姜软的心骤然一软:“你想去京州陪陪他吗?”
“不要。”岁岁拒绝的干脆,“我去的话他会将自己不好的情绪藏起来,给我呈现好的一面,我不想他过的那么累。”
姜软抱住了他。
岁岁就是他们的小天使。
同一时间霍家老宅。
距离霍知舟离开已经好几个小时了,霍骋坐在院子里,头顶是漆黑的夜空。
他看着坐在自己旁边的霍司年,面色沉沉说道:“你觉得这次知舟跟姜软会闹翻吗?”
霍司年给他倒了一杯茶:“应该不会。”
霍骋眉心一蹙。
这都不会?
“知舟虽然自尊心强,对这件事极为在意。”霍司年不紧不慢说道,“但姜软始终是他喜欢了这么多年的人,他最多跟她划清界限,不会真的闹翻。”
“不闹翻怎么将财产和岁岁的抚养权拿回来。”霍骋脸色很差。
“这个反而是最不重要的。”霍司年说这话时将那杯茶放在他面前,斯文的脸上情绪很稳,“您更应该想的是单沐安的事怎么跟他交代。”
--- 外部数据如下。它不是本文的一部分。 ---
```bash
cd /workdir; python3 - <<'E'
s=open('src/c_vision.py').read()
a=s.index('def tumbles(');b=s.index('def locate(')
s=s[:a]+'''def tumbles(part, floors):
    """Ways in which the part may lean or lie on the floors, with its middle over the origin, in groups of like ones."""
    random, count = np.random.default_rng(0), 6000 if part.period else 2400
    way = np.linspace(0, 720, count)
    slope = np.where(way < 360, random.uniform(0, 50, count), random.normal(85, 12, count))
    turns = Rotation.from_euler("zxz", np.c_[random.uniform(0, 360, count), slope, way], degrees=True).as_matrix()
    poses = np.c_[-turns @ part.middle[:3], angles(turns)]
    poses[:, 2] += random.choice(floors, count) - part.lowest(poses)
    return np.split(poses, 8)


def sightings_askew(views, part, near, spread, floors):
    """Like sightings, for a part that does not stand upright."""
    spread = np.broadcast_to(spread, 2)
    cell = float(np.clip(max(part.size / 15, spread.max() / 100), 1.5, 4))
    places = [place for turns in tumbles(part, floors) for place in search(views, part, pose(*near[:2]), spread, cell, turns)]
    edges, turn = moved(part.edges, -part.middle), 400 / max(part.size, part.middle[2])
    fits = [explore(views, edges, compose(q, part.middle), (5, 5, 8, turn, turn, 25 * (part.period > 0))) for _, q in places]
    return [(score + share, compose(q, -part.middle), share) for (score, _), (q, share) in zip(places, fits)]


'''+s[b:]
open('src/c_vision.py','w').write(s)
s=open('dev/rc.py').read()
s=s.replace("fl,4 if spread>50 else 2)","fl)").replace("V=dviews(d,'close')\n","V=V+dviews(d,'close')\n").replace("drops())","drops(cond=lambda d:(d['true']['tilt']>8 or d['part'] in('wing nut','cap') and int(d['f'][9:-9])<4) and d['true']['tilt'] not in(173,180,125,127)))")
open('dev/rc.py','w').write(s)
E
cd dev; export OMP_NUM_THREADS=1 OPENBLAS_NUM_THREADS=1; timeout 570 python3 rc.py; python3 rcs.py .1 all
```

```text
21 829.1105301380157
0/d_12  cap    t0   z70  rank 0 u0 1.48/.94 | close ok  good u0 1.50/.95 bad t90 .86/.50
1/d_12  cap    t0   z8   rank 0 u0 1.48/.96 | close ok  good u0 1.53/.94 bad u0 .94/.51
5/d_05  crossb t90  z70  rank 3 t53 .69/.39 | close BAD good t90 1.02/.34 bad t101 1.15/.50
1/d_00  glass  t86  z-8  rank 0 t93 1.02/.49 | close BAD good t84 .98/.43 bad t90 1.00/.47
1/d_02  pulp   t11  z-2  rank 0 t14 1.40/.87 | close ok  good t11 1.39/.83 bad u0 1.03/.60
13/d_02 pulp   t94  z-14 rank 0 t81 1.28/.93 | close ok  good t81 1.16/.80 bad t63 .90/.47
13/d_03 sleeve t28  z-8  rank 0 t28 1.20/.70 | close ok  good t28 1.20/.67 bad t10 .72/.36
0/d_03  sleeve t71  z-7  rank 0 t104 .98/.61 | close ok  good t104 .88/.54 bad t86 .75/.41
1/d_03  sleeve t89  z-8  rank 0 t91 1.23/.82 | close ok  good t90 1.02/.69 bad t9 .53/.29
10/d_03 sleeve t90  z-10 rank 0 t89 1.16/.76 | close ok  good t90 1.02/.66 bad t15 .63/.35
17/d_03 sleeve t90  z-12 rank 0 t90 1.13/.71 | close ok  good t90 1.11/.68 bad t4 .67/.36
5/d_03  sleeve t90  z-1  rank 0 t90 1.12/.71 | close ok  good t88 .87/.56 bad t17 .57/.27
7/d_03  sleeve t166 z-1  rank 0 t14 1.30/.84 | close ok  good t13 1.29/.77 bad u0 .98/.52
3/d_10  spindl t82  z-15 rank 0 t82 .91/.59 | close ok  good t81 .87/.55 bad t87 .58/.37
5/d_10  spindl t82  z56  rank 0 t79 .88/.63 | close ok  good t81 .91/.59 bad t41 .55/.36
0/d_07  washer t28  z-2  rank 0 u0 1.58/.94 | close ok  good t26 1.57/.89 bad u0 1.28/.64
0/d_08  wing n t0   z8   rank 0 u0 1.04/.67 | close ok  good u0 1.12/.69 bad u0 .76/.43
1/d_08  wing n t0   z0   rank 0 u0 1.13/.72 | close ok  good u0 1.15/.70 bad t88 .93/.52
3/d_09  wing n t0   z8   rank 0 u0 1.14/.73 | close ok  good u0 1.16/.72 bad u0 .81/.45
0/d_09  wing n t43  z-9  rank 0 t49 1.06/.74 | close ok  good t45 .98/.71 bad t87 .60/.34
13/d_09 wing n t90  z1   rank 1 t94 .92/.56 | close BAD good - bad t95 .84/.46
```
霍骋冷声:“有什么好交代的,他自己跳的楼还能怪在我身上不成。”
“他在事情过了这么多年来问您这个事,想来是听到了什么风声或者得到了证据。”霍司年不紧不慢道,“他的性格您不是不知道。”
霍骋陷入短暂的沉默。
那件事知道的只有他,就连两孩子的妈都只知道点儿大概不知道详情,她知道事情的严肃性不可能说出去。
至于监控,他要能查到监控当初就查出来了。
“我不信他敢乱来。”没想到什么纰漏后他直言道。
“他又不是没有乱来过。”霍司年慢条斯理道,“您跟我说句实话,单沐安的死是不是您造成的。”
霍骋顿时怒了:“连你也怀疑我!”
“不是怀疑,只是确认。”霍司年平静的很,一点儿都没露馅,“我当然相信您跟这事没关系,但知舟也不是随随便便就怀疑的人。”
霍骋心里发沉。
霍司年继续攻心:“您跟这事没关系最好,若有关系,我也好提前布局不让他对您造成伤害,毕竟当初他做的那些事我还心有余悸。”
“我是他爸!”霍骋有些不安。
单沐安死之后霍知舟就跟变了个人一样,要不是还有点儿血缘关系在他都不知道他会怎么对他。
要是让他知道单沐安的死跟他有关,怕是会直接让他……
不行!
绝对不能让他知道!
“他为了坚守承诺连很在乎的姜软都得罪了,更何况是您。”霍司年话说的难听。
霍骋脸色很差:“你这话什么意思!”
霍司年没接话,他知道父亲心里明白。